Auch der Umgang mit dem Thema Tod will erlernt werden. Bisher kam der nur theoretisch in der Ausbildung vor. „Das Hermann-Josef ist groß genug, um eine breite medizinische Palette abzudecken”, hob Elsbernd hervor. „Trotzdem ist es noch familiär genug, um auf dem schnellen Dienstweg Rat und Hilfe von den erfahrenen Medizinern zu bekommen.”

Zwei der Stationen können die PJler frei wählen. Neben der inneren Chirurgie und der Gynäkologie stehen die Urologie, Orthopädie und Anästhesie zur Wahl. Neben der Ambulanz ist die Intensivstation fest im Praxisjahr eingeplant.

Aus Erfahrung wissen Elsbernd und sein Kollege Dr. Klaus-Dieter Winter, dass die Jungmediziner von den Patienten aufgenommen werden. „Bisher hatten wir noch keinen Fall, in dem die Studenten abgelehnt worden wären”, hob Winter hervor. „Meistens werden sie gelobt, weil sie sich so viel Zeit für die Patientengespräche nehmen.”

Betreiber des Hermann-Josef-Krankenhauses ist die Hermann-Josef-Stiftung.
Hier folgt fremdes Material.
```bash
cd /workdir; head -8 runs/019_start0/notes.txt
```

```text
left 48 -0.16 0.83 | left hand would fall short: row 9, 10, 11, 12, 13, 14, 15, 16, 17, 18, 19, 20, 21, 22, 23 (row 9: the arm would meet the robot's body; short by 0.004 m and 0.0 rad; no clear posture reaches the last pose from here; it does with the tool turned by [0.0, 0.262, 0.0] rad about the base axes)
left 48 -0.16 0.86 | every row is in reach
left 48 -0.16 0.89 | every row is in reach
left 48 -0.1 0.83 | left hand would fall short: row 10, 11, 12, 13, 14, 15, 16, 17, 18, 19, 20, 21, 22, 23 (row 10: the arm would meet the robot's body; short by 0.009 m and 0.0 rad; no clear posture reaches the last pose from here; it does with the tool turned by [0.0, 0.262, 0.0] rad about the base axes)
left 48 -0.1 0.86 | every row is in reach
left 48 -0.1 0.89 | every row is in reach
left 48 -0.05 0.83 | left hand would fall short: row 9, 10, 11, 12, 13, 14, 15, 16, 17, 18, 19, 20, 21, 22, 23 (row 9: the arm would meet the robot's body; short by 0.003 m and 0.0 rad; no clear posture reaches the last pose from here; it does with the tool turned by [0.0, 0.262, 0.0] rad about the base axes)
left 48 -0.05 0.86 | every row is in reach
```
Sie wurde vor rund 140 Jahren vom Erkelenzer Notar Hermann-Josef Gormanns ins Leben gerufen und mit 60.000 Goldtalern ausgestattet.

Ziel war die Versorgung von Armen, Waisen, Kranken und „armen Dienstmägden”. Neben dem Krankenhaus betreibt die Stiftung ein Altenheim, ein ambulantes Pflegezentrum, einen palliativ-pflegerischen Hauspflegedienst sowie das stationäre Hospiz.

Mit 900 Mitarbeitern ist die Stiftung der größte Arbeitgeber in Erkelenz und kreisweit der zweitgrößte. Die Stiftungsaufsicht liegt beim Bistum Aachen.